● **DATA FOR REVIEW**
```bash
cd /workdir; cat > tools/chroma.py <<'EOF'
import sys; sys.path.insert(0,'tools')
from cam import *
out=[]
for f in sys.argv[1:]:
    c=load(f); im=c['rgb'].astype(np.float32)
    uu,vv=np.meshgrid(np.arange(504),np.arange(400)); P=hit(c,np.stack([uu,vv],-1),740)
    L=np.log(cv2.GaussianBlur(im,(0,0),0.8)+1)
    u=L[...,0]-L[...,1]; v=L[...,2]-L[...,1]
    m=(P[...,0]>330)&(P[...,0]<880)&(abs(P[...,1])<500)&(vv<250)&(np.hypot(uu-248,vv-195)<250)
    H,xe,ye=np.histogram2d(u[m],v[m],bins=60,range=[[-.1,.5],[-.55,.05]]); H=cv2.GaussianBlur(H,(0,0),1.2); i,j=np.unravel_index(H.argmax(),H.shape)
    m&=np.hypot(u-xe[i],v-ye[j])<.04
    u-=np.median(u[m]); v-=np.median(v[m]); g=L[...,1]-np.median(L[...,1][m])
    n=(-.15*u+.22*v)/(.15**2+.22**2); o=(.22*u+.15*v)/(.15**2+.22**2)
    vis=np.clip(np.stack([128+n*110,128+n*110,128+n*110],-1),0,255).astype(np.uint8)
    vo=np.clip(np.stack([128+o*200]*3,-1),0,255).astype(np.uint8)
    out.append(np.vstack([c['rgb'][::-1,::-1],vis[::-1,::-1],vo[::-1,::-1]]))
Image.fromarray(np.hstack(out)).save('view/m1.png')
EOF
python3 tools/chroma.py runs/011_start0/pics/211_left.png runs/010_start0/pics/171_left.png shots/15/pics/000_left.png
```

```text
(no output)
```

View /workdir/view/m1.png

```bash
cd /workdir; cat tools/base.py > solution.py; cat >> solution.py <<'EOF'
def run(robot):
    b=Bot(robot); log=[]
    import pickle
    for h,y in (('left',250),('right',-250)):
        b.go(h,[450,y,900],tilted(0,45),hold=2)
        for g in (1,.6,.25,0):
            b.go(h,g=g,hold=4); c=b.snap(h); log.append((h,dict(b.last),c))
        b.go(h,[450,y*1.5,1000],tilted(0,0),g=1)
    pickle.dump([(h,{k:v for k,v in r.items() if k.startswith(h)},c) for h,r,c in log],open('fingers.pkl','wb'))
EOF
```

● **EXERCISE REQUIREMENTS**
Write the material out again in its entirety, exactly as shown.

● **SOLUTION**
```bash
cd /workdir; cat > tools/chroma.py <<'EOF'
import sys; sys.path.insert(0,'tools')
from cam import *
out=[]
for f in sys.argv[1:]:
    c=load(f); im=c['rgb'].astype(np.float32)
    uu,vv=np.meshgrid(np.arange(504),np.arange(400)); P=hit(c,np.stack([uu,vv],-1),740)
    L=np.log(cv2.GaussianBlur(im,(0,0),0.8)+1)
    u=L[...,0]-L[...,1]; v=L[...,2]-L[...,1]
    m=(P[...,0]>330)&(P[...,0]<880)&(abs(P[...,1])<500)&(vv<250)&(np.hypot(uu-248,vv-195)<250)
    H,xe,ye=np.histogram2d(u[m],v[m],bins=60,range=[[-.1,.5],[-.55,.05]]); H=cv2.GaussianBlur(H,(0,0),1.2); i,j=np.unravel_index(H.argmax(),H.shape)
    m&=np.hypot(u-xe[i],v-ye[j])<.04
    u-=np.median(u[m]); v-=np.median(v[m]); g=L[...,1]-np.median(L[...,1][m])
    n=(-.15*u+.22*v)/(.15**2+.22**2); o=(.22*u+.15*v)/(.15**2+.22**2)
    vis=np.clip(np.stack([128+n*110,128+n*110,128+n*110],-1),0,255).astype(np.uint8)
    vo=np.clip(np.stack([128+o*200]*3,-1),0,255).astype(np.uint8)
    out.append(np.vstack([c['rgb'][::-1,::-1],vis[::-1,::-1],vo[::-1,::-1]]))
Image.fromarray(np.hstack(out)).save('view/m1.png')
EOF
python3 tools/chroma.py runs/011_start0/pics/211_left.png runs/010_start0/pics/171_left.png shots/15/pics/000_left.png
```

```text
(no output)
```

View /workdir/view/m1.png

```bash
cd /workdir; cat tools/base.py > solution.py; cat >> solution.py <<'EOF'
def run(robot):
    b=Bot(robot); log=[]
    import pickle
    for h,y in (('left',250),('right',-250)):
        b.go(h,[450,y,900],tilted(0,45),hold=2)
        for g in (1,.6,.25,0):
            b.go(h,g=g,hold=4); c=b.snap(h); log.append((h,dict(b.last),c))
        b.go(h,[450,y*1.5,1000],tilted(0,0),g=1)
    pickle.dump([(h,{k:v for k,v in r.items() if k.startswith(h)},c) for h,r,c in log],open('fingers.pkl','wb'))
EOF
```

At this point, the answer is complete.